É dizer: a teoria do dever fundamental de pagar tributos nunca justificou opção pela ilegalidade, excesso, desproporção ou injustiça na cobrança de tributos, assim como não serve de parâmetro nem justifica qualquer tentativa de maximização de arrecadação, nem impõe ao contribuinte o exercício de escolha à tributação mais onerosa.
Repita-se: o livro é bem mais que a capa!
Talvez as críticas da doutrina sejam fruto mesmo da incompreensão das razões até aqui apontadas, mas também decorrem de um excesso de dogmatismo jurídico em torno da análise do fenômeno tributário, encoberto por véus interpretativos que tendem a obstacularizar a evolução da ciência jurídica e limitam o alcance da investigação à observação das normas jurídicas positivadas. Em verdade, os estudos de epistemologia revelam que “O direito se exprime através de normas, mas não se limita a elas, não sendo, também por isso, correto afirmar que o seu estudo se limita a descrevê-las como dogmas.”17
O intérprete que realiza recorte parcial da realidade ou do fenômeno jurídico, descontextualizado do cenário teórico proposto, incorre em equívoco na construção de premissas não fundamentadas, verdadeiras “frases sem texto”, explicitada pela lição de Mantovanni Colares Cavalcante, com críticas deveras relevantes. Segundo o magistrado cearense, “Esse é o perigo da frase sem texto. Ela se torna autônoma, desligada de um possível contexto, ou seja, é um elemento abstrato da linguística, a gerar inúmeras leituras, sem o devido cuidado, atenção, reflexão, que brota da leitura silenciosa de todo o texto. Essa enunciação aforizante secundária (a que destaca uma frase de um texto) resulta numa amplificação soberana. A frase circula sozinha a partir do seu destacamento, torna-se um produto ou, no dizer de Maingueneau, um enunciado autossuficiente.”18
O dever fundamental de pagar tributos, na perspectiva de seus proponentes, não é um “enunciado autossuficiente” nem representa um fim em si mesmo (em direito, nada é!), mas se trata de comando normativo que cria um dever jurídico com aptidão para conectar o direito à liberdade econômica de todos com a responsabilidade coletiva de manutenção dos interesses sociais. Por exemplo, o cidadão que não tem carro não pode se negar a pagar tributos porque não precisa custear estradas ou a remuneração de servidores públicos dos Departamento de Trânsito. As pessoas jurídicas não podem se negar a pagar as contribuições para o custeio da seguridade social sob o argumento de que os gastos com saúde, previdência e assistência social deveriam ser pagos por quem delas se beneficie diretamente. Os moradores de uma cidade não podem pretender deixar de pagar contribuição de iluminação pública por entenderem que a iluminação de sua rua é insuficiente.

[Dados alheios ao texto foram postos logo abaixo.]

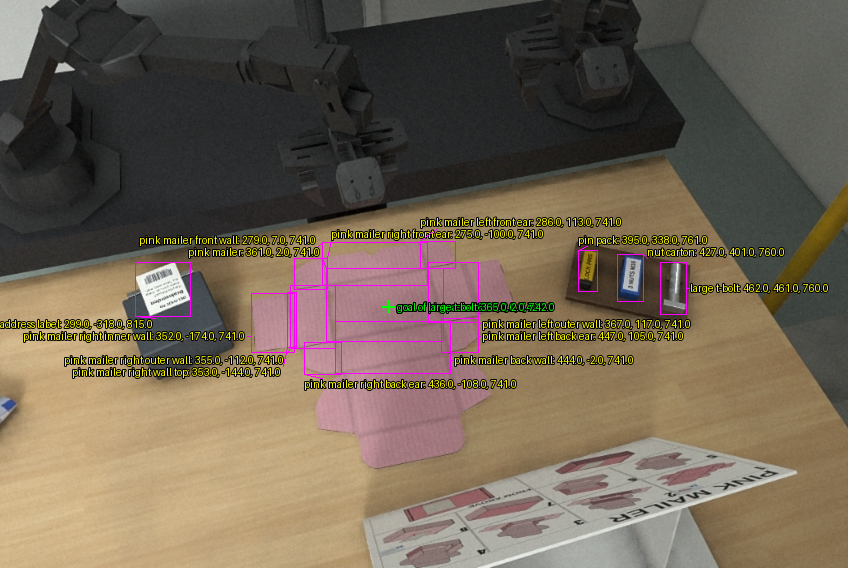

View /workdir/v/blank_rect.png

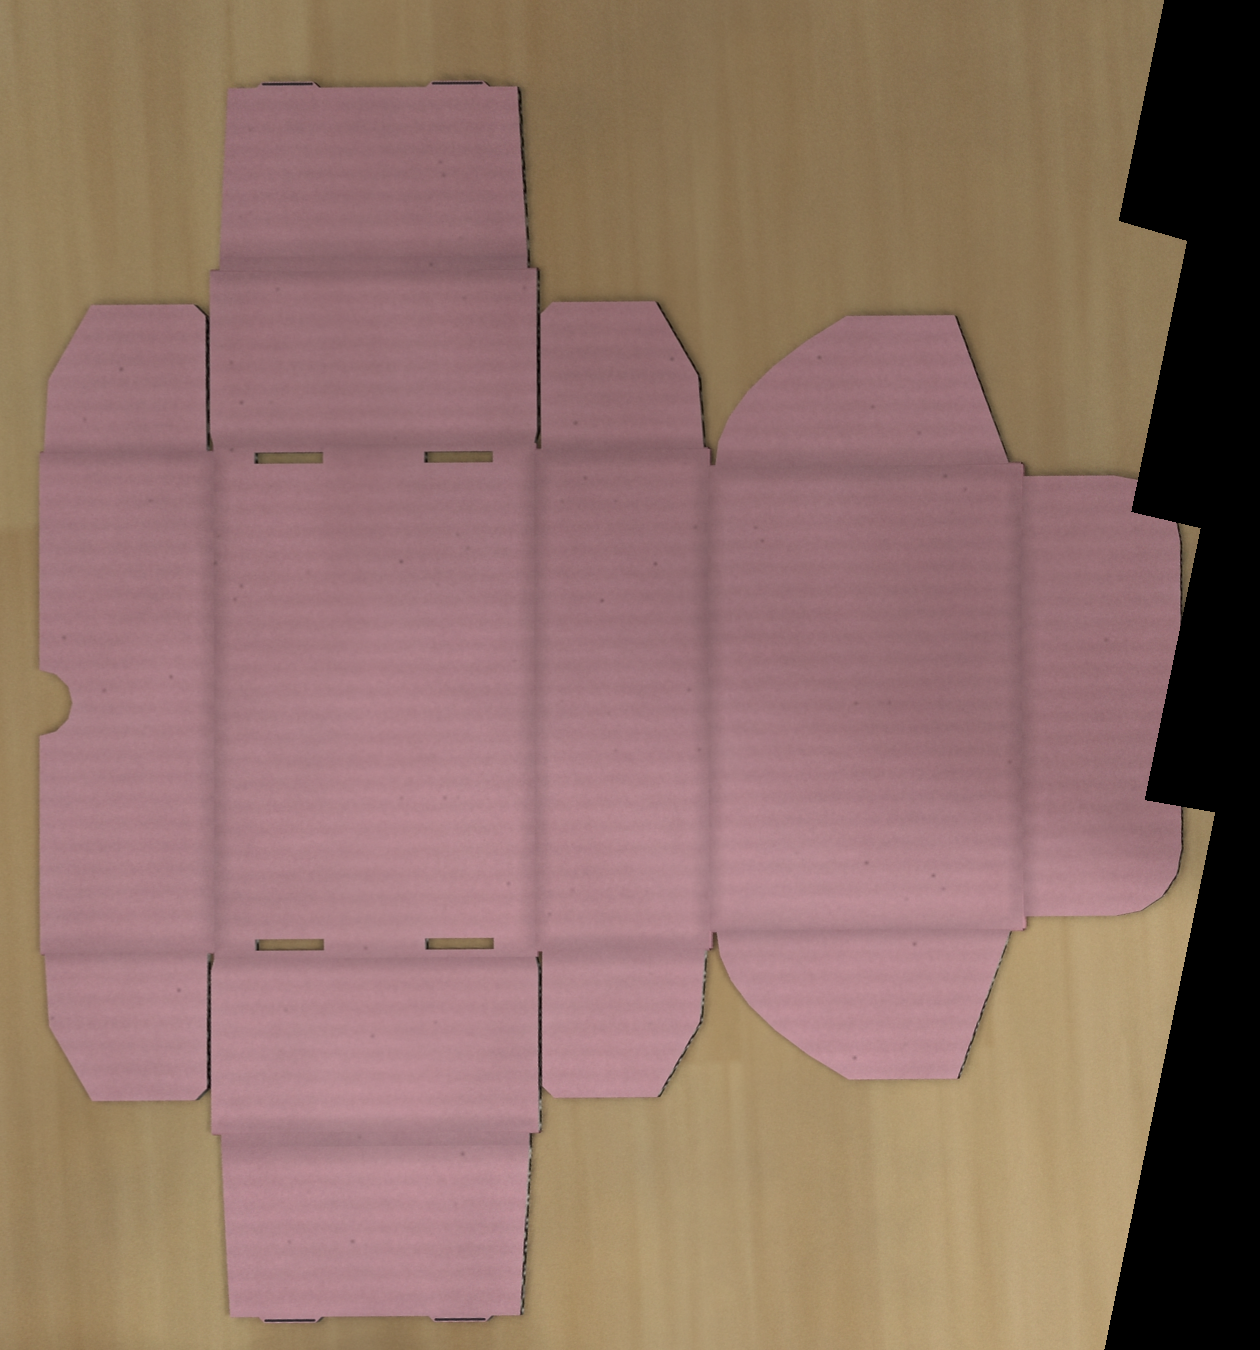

Em todas essas hipóteses, o dever de corresponsabilidade social é inerente à coexistência em comunidade, fruto da escolha do legislador constituinte em dar efetividade a direitos sociais conectados e referíveis a todos, surgindo daí a solidariedade19 de pessoas físicas e jurídicas com o desenvolvimento do Estado20. É exatamente isso que defende Carlos Alexandre de Azevedo Campos, em precisa conclusão:
“No Estado Democrático Fiscal, caracterizado pela liberdade econômica do indivíduo, como pela responsabilidade do cidadão solidário, direitos e deveres devem conviver em equilíbrio, em uma relação de implicações recíprocas. Isso significa, de um lado, que o Estado não pode exercer o poder de tributar de forma arbitrária; de outro, que o particular não possui a faculdade libertária de não contribuir ao custeio das tarefas gerais e sociais do Estado. O contribuinte tem o dever fundamental de pagar impostos, que sejam justos e democraticamente instituídos. Surge o dever tributário legítimo e fundamental quando estabelecido na forma e nos limites previstos nas constituições democráticas.”21 (Destacou-se)
Note-se que os defensores da teoria do dever fundamental de pagar tributos não afastam, em nenhuma hipótese, todos os limites e travas do ordenamento jurídico ao exercício do poder de tributar22. O próprio Prof. José Casalta Nabais dedica grande parte de sua obra para advertir que as limitações constitucionais e legais protetivas do contribuinte não são afetadas pelo reconhecimento desse dever coletivo.
Não há dever fundamental de pagar ilegalmente tributo, tanto quanto inexiste dever fundamental do contribuinte de sujeitar-se a excessos ou a qualquer exigência que não esteja objetivamente parametrizada pela licitude.
Exatamente por isso, propõe-se aqui um novo olhar hermenêutico que afaste as amarras interpretativas sobre a teoria, passando a concebê-la não apenas sob a égide do dever fundamental de pagar tributos, mas sob a compreensão do dever fundamental de pagar (legalmente) tributos.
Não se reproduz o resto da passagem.